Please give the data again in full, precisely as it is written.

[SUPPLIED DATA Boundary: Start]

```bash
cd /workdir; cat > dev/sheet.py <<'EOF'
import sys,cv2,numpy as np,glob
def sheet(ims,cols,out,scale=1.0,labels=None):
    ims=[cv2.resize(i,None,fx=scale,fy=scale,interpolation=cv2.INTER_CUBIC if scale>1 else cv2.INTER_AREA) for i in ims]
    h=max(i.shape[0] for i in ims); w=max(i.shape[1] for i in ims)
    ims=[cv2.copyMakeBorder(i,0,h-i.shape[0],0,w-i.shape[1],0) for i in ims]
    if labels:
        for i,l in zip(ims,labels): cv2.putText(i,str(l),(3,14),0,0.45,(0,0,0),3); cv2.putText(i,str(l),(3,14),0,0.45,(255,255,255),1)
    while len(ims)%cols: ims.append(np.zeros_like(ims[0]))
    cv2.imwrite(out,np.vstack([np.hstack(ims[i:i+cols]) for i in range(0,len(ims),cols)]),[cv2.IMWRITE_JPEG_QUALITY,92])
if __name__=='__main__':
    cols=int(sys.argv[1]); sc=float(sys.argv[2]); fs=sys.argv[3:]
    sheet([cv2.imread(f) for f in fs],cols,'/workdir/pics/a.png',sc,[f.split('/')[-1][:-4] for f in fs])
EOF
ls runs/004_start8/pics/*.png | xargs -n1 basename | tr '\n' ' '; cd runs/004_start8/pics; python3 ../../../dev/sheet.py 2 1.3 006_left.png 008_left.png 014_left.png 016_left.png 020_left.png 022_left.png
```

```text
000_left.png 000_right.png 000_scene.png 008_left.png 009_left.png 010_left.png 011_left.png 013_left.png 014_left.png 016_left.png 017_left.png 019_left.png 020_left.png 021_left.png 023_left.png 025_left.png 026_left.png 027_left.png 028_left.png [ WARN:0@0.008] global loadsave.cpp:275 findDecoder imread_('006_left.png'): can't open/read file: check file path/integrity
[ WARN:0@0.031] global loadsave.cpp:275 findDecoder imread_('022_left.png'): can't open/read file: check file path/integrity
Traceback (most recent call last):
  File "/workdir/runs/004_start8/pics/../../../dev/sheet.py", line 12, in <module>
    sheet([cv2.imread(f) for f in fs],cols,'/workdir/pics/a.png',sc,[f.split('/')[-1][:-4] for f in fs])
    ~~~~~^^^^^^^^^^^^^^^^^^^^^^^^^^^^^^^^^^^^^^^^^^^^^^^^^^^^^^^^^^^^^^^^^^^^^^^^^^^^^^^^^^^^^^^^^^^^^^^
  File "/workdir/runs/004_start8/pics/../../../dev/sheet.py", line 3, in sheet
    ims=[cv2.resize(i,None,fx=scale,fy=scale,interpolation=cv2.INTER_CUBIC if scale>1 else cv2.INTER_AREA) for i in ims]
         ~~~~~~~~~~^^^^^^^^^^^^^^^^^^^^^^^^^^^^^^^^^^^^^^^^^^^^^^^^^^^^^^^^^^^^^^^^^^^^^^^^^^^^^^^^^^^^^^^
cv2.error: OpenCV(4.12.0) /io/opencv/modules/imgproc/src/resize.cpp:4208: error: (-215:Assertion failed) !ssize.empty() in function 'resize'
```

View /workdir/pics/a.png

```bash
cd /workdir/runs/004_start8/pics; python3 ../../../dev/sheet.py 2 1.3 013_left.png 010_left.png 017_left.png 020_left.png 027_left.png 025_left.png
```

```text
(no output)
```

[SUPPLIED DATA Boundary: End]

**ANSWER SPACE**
```bash
cd /workdir; cat > dev/sheet.py <<'EOF'
import sys,cv2,numpy as np,glob
def sheet(ims,cols,out,scale=1.0,labels=None):
    ims=[cv2.resize(i,None,fx=scale,fy=scale,interpolation=cv2.INTER_CUBIC if scale>1 else cv2.INTER_AREA) for i in ims]
    h=max(i.shape[0] for i in ims); w=max(i.shape[1] for i in ims)
    ims=[cv2.copyMakeBorder(i,0,h-i.shape[0],0,w-i.shape[1],0) for i in ims]
    if labels:
        for i,l in zip(ims,labels): cv2.putText(i,str(l),(3,14),0,0.45,(0,0,0),3); cv2.putText(i,str(l),(3,14),0,0.45,(255,255,255),1)
    while len(ims)%cols: ims.append(np.zeros_like(ims[0]))
    cv2.imwrite(out,np.vstack([np.hstack(ims[i:i+cols]) for i in range(0,len(ims),cols)]),[cv2.IMWRITE_JPEG_QUALITY,92])
if __name__=='__main__':
    cols=int(sys.argv[1]); sc=float(sys.argv[2]); fs=sys.argv[3:]
    sheet([cv2.imread(f) for f in fs],cols,'/workdir/pics/a.png',sc,[f.split('/')[-1][:-4] for f in fs])
EOF
ls runs/004_start8/pics/*.png | xargs -n1 basename | tr '\n' ' '; cd runs/004_start8/pics; python3 ../../../dev/sheet.py 2 1.3 006_left.png 008_left.png 014_left.png 016_left.png 020_left.png 022_left.png
```

```text
000_left.png 000_right.png 000_scene.png 008_left.png 009_left.png 010_left.png 011_left.png 013_left.png 014_left.png 016_left.png 017_left.png 019_left.png 020_left.png 021_left.png 023_left.png 025_left.png 026_left.png 027_left.png 028_left.png [ WARN:0@0.008] global loadsave.cpp:275 findDecoder imread_('006_left.png'): can't open/read file: check file path/integrity
[ WARN:0@0.031] global loadsave.cpp:275 findDecoder imread_('022_left.png'): can't open/read file: check file path/integrity
Traceback (most recent call last):
  File "/workdir/runs/004_start8/pics/../../../dev/sheet.py", line 12, in <module>
    sheet([cv2.imread(f) for f in fs],cols,'/workdir/pics/a.png',sc,[f.split('/')[-1][:-4] for f in fs])
    ~~~~~^^^^^^^^^^^^^^^^^^^^^^^^^^^^^^^^^^^^^^^^^^^^^^^^^^^^^^^^^^^^^^^^^^^^^^^^^^^^^^^^^^^^^^^^^^^^^^^
  File "/workdir/runs/004_start8/pics/../../../dev/sheet.py", line 3, in sheet
    ims=[cv2.resize(i,None,fx=scale,fy=scale,interpolation=cv2.INTER_CUBIC if scale>1 else cv2.INTER_AREA) for i in ims]
         ~~~~~~~~~~^^^^^^^^^^^^^^^^^^^^^^^^^^^^^^^^^^^^^^^^^^^^^^^^^^^^^^^^^^^^^^^^^^^^^^^^^^^^^^^^^^^^^^^
cv2.error: OpenCV(4.12.0) /io/opencv/modules/imgproc/src/resize.cpp:4208: error: (-215:Assertion failed) !ssize.empty() in function 'resize'
```

View /workdir/pics/a.png

```bash
cd /workdir/runs/004_start8/pics; python3 ../../../dev/sheet.py 2 1.3 013_left.png 010_left.png 017_left.png 020_left.png 027_left.png 025_left.png
```

```text
(no output)
```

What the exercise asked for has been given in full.